We’re already seeing rapid advancements. Zeta is building an ultra-fast execution layer for perpetual trading, and Solana continues to drive down costs and boost efficiency. We’re also seeing exciting innovations around decentralized entry points that let users directly access DeFi. Integrations like DeBridge, a fast cross-chain bridge we recently added, enable us to attract users from other blockchains to deposit and trade on Zeta.
TechFlow: Where do you see Zeta Markets fitting into the Solana ecosystem in the future? And expanding across the entire blockchain landscape, what kind of Zeta Markets do you envision?
Tristan:
Short-term, we’ve already proven Zeta’s position as the leading perpetual exchange on Solana in terms of speed, liquidity, and volume. As we advance toward our Rollup vision, our ambitions grow—we aim to compete with all on-chain perpetual exchanges, become leaders in the space, and eventually challenge centralized exchanges.
Ultimately, we want to become a universal exchange—like a Robinhood on-chain. We aim to offer users a variety of products (e.g., spot and lending), all under a unified margin system, accessible from any base chain, and providing a seamless onboarding experience for non-crypto-native users.

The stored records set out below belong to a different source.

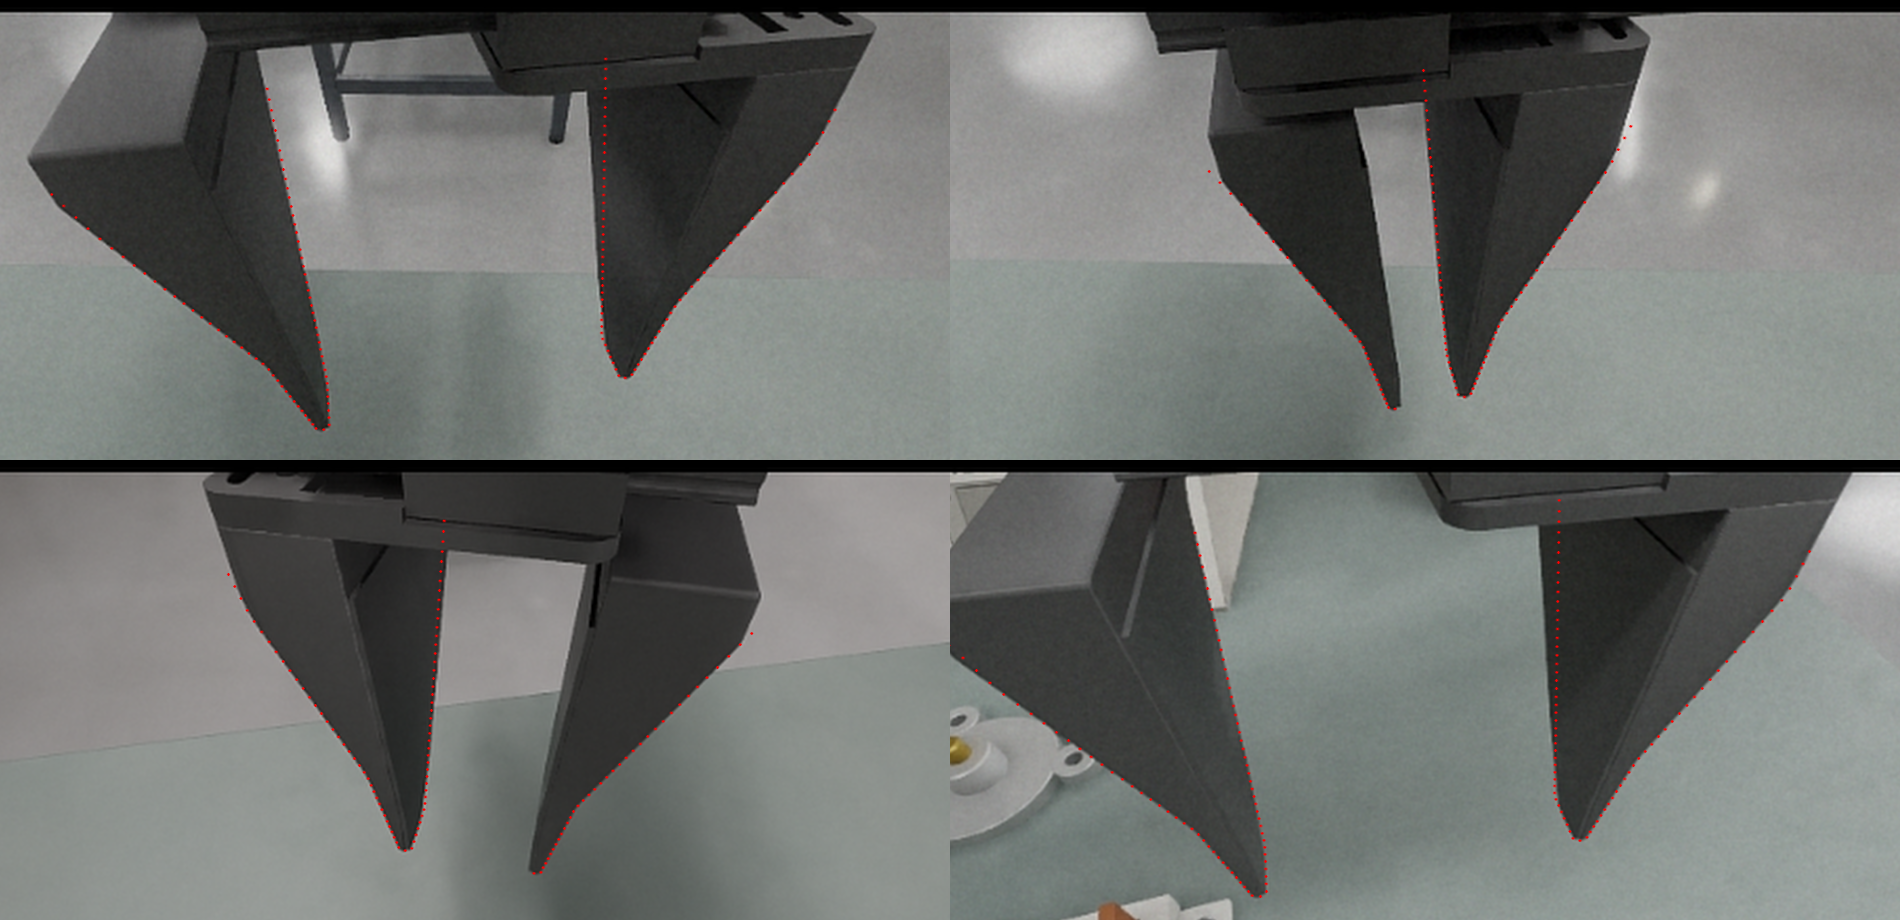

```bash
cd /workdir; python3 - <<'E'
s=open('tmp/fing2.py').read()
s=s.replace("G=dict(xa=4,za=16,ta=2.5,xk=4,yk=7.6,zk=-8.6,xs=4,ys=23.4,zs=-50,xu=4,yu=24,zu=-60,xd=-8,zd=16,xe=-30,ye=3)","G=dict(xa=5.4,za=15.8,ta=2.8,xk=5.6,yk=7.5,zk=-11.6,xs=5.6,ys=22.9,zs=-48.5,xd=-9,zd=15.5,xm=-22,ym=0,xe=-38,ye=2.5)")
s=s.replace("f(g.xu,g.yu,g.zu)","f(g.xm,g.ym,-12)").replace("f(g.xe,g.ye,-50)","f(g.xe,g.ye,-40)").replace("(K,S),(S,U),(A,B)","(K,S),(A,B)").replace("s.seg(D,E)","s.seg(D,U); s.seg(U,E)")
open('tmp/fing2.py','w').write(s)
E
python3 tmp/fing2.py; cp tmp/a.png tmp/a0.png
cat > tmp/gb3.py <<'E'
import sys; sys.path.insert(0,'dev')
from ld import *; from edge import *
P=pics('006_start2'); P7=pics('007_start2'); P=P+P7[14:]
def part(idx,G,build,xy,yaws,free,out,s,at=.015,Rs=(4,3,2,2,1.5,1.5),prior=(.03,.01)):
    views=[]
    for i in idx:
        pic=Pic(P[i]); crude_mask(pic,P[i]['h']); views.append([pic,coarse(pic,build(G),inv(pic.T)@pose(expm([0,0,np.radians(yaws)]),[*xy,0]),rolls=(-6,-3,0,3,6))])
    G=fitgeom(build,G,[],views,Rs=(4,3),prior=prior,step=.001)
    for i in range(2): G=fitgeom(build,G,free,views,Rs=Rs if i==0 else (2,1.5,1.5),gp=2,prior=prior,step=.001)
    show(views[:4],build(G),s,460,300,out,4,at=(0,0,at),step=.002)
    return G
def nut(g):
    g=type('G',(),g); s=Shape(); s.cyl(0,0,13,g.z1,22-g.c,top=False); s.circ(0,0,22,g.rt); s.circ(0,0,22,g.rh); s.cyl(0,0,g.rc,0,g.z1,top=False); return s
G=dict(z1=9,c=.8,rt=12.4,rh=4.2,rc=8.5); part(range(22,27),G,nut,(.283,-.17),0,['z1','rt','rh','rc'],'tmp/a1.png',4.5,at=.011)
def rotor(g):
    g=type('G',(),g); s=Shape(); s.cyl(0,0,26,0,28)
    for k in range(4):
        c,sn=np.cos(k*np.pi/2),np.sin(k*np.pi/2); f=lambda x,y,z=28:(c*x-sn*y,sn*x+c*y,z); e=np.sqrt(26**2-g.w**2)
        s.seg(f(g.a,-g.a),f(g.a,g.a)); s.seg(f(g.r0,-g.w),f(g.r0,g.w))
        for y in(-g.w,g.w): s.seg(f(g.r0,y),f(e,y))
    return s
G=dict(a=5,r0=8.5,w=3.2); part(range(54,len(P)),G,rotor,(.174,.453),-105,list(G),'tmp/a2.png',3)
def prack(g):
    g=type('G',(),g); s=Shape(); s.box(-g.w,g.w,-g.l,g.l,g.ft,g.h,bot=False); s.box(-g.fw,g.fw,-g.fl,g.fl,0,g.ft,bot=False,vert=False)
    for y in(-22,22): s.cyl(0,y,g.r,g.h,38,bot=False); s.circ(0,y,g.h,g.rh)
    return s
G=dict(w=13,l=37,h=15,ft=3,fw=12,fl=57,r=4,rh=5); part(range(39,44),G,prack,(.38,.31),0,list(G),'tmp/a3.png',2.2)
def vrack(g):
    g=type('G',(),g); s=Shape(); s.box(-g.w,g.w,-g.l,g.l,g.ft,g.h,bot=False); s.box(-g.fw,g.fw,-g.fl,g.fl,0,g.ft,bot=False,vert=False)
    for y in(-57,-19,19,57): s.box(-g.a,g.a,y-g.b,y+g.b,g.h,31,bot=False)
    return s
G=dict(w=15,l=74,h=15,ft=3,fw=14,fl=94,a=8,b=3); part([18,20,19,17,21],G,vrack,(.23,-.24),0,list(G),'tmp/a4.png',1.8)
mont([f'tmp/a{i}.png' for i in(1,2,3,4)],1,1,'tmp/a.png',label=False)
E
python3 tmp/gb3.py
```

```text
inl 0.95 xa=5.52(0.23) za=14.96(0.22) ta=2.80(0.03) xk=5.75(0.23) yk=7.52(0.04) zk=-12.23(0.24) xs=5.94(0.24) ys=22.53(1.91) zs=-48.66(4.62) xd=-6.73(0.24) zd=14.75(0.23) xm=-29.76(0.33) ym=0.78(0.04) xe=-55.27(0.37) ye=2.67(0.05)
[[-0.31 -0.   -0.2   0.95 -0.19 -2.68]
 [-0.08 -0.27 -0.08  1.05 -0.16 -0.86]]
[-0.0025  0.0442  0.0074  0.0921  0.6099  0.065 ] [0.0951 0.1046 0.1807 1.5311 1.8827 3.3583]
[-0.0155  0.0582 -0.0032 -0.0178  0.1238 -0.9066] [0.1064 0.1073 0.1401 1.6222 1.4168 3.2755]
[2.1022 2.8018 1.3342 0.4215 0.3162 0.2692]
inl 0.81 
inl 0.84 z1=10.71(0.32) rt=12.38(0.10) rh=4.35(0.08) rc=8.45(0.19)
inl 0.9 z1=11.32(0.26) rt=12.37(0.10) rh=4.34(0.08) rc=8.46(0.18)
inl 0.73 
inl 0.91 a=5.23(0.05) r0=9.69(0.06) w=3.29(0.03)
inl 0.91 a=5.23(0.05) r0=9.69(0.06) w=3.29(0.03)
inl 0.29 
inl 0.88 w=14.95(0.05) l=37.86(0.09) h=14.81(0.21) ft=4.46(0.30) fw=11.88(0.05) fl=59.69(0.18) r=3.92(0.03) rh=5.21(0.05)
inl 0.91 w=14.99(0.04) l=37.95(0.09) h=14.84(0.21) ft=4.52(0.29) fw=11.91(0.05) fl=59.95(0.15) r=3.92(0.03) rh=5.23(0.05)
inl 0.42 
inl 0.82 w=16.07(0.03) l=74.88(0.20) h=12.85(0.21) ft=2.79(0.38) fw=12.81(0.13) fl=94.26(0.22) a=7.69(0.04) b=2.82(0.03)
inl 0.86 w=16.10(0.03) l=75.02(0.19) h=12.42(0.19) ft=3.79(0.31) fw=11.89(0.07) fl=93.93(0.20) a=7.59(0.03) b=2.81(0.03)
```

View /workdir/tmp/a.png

TechFlow: Final question: Do you think Solana will surpass Ethereum?
Tristan:
Predicting the future is difficult—crypto seems to evolve every few months. But I can say this: if it happens, I wouldn’t be surprised at all.

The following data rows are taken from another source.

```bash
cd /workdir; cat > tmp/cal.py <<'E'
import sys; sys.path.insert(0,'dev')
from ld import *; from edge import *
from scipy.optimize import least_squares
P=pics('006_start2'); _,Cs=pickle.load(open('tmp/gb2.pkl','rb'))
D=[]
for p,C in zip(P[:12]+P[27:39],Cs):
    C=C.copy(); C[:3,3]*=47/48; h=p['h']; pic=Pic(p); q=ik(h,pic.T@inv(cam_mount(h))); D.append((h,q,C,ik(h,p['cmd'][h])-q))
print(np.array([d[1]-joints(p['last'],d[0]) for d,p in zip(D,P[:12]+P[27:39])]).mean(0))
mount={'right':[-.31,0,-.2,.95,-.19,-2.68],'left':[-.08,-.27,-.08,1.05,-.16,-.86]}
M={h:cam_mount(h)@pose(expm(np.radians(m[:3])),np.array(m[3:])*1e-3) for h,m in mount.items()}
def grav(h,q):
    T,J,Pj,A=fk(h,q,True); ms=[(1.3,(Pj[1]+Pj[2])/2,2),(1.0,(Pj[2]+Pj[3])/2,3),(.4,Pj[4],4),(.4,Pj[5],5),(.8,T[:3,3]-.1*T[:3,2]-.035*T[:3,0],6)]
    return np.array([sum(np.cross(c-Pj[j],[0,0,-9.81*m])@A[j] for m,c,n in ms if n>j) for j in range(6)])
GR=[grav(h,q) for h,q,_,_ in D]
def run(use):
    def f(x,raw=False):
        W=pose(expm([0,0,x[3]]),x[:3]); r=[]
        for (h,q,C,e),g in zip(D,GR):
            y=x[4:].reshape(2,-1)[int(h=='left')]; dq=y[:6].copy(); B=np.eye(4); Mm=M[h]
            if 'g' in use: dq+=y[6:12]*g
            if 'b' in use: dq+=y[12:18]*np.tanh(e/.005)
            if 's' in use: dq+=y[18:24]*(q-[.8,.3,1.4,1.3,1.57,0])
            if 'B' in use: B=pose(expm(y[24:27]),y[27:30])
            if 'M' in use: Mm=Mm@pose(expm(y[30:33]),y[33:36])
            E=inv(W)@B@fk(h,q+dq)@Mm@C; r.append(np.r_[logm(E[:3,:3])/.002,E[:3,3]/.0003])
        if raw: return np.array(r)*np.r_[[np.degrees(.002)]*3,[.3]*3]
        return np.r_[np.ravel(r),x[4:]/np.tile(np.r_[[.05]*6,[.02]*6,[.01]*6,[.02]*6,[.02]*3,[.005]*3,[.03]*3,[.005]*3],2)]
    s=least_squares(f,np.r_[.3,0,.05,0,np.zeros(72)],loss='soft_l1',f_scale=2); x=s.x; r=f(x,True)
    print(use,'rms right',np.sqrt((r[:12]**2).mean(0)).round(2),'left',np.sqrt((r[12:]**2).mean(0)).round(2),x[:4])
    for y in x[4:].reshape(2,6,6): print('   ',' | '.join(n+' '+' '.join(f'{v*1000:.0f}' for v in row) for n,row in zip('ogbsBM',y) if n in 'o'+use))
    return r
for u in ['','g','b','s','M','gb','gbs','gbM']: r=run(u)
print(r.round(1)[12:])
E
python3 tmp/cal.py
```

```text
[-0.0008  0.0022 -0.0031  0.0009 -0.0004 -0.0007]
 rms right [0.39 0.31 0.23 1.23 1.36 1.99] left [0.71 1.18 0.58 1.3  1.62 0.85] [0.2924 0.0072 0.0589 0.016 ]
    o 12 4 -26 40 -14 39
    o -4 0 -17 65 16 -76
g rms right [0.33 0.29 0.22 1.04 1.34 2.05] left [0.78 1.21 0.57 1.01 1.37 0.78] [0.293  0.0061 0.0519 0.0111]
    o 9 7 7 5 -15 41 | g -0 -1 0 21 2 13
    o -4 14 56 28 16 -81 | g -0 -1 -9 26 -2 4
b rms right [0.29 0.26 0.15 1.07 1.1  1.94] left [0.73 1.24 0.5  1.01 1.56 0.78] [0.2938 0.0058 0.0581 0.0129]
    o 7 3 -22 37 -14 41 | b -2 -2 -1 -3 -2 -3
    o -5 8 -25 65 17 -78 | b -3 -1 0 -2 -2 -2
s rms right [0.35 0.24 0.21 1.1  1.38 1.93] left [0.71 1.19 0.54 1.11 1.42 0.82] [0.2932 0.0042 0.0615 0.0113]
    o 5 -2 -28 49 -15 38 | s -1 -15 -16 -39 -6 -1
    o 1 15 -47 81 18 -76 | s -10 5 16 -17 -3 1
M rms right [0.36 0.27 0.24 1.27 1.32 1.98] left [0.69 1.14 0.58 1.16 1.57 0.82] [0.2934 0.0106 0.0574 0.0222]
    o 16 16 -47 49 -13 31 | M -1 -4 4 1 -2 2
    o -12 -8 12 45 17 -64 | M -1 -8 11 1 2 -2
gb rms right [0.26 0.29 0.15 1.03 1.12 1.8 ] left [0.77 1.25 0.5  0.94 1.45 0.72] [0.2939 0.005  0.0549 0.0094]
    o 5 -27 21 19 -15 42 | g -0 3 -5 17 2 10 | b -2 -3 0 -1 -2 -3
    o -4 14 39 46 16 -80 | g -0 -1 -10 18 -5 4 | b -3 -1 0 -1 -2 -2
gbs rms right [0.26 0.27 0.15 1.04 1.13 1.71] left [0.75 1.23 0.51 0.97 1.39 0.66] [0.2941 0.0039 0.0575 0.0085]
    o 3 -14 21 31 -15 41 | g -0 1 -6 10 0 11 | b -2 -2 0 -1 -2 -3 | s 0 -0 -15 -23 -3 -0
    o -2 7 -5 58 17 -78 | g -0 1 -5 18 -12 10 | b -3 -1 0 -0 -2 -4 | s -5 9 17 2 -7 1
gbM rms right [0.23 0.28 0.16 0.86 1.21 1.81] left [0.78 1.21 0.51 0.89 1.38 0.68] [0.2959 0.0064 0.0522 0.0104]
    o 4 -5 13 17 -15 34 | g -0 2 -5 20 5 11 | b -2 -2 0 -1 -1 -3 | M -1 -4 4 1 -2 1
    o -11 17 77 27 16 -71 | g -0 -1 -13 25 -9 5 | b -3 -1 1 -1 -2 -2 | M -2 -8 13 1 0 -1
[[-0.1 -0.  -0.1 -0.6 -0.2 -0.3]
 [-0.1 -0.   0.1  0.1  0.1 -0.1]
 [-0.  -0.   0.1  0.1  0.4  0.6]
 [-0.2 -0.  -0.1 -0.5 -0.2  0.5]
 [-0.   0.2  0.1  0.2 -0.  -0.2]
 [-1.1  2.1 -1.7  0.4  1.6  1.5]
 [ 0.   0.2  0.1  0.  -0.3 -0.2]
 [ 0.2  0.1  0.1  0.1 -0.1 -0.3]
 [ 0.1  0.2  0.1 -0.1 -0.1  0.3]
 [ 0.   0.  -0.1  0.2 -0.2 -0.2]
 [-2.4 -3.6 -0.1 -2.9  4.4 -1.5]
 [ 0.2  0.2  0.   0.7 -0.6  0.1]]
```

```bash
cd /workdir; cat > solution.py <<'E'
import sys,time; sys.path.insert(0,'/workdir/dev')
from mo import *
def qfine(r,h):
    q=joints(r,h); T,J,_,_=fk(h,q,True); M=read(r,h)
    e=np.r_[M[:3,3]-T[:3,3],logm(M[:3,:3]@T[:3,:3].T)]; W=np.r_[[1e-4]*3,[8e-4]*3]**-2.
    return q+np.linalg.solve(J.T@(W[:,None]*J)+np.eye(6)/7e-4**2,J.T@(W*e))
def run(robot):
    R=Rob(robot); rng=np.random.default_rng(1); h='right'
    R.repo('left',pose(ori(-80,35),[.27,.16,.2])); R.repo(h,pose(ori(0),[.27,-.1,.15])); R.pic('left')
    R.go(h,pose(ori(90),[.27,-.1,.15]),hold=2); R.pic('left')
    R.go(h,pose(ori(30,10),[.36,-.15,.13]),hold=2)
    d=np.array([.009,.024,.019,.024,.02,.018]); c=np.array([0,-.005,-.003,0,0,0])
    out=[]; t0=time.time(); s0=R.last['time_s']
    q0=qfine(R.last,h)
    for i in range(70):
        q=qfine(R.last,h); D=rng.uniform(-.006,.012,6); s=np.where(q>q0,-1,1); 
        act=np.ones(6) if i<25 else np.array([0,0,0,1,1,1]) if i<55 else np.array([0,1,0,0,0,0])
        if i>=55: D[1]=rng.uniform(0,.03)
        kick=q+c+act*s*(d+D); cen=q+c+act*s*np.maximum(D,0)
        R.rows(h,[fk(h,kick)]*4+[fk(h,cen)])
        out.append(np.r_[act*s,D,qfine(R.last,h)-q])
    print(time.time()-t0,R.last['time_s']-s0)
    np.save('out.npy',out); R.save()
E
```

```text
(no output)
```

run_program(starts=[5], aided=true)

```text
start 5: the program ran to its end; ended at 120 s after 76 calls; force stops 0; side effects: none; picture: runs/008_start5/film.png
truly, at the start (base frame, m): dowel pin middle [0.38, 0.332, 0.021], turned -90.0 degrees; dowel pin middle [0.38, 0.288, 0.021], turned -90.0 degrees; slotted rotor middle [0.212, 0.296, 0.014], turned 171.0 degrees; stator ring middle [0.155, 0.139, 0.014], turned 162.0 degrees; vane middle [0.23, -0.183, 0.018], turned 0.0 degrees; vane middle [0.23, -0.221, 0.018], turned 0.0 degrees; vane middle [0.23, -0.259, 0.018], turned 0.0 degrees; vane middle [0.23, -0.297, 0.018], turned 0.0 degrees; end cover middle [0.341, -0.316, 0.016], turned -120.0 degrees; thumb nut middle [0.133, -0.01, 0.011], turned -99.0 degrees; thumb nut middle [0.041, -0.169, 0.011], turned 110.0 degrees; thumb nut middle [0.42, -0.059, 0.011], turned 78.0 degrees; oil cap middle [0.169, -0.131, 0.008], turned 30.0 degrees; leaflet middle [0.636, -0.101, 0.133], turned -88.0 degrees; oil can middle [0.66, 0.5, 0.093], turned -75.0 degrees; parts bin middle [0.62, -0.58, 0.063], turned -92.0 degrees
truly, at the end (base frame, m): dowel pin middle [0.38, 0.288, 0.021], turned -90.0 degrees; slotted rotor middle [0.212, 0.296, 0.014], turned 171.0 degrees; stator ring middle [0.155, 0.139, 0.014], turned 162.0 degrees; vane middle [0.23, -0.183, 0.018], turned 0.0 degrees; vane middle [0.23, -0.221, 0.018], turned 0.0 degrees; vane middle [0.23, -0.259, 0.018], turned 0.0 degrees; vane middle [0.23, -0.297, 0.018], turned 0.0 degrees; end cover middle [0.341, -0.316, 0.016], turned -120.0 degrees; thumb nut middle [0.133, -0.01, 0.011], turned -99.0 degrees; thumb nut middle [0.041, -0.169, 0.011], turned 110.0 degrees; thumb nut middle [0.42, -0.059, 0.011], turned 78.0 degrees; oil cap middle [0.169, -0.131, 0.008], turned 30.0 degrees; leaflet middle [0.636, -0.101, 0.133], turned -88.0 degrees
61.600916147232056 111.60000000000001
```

As an early builder, I’ve been developing on Solana for over three years. I chose Solana because I believe the team excels technically and has cultivated a highly focused ecosystem. Ethereum was a great attempt at a general-purpose smart contract blockchain, but it faces clear scalability bottlenecks—this is precisely why emerging chains like Solana have risen so quickly. With exciting developments like Firedancer, I believe Solana will pull ahead in blockchain scalability.
Furthermore, Solana’s ecosystem hosts a wealth of talented developers—an advantage competitors will struggle to replicate for years. That said, Solana still lags behind Ethereum in metrics like TVL. However, Solana is gaining stronger institutional adoption (e.g., Visa, Stripe, Shopify Pay, PayPal), and this gap could close rapidly in the future.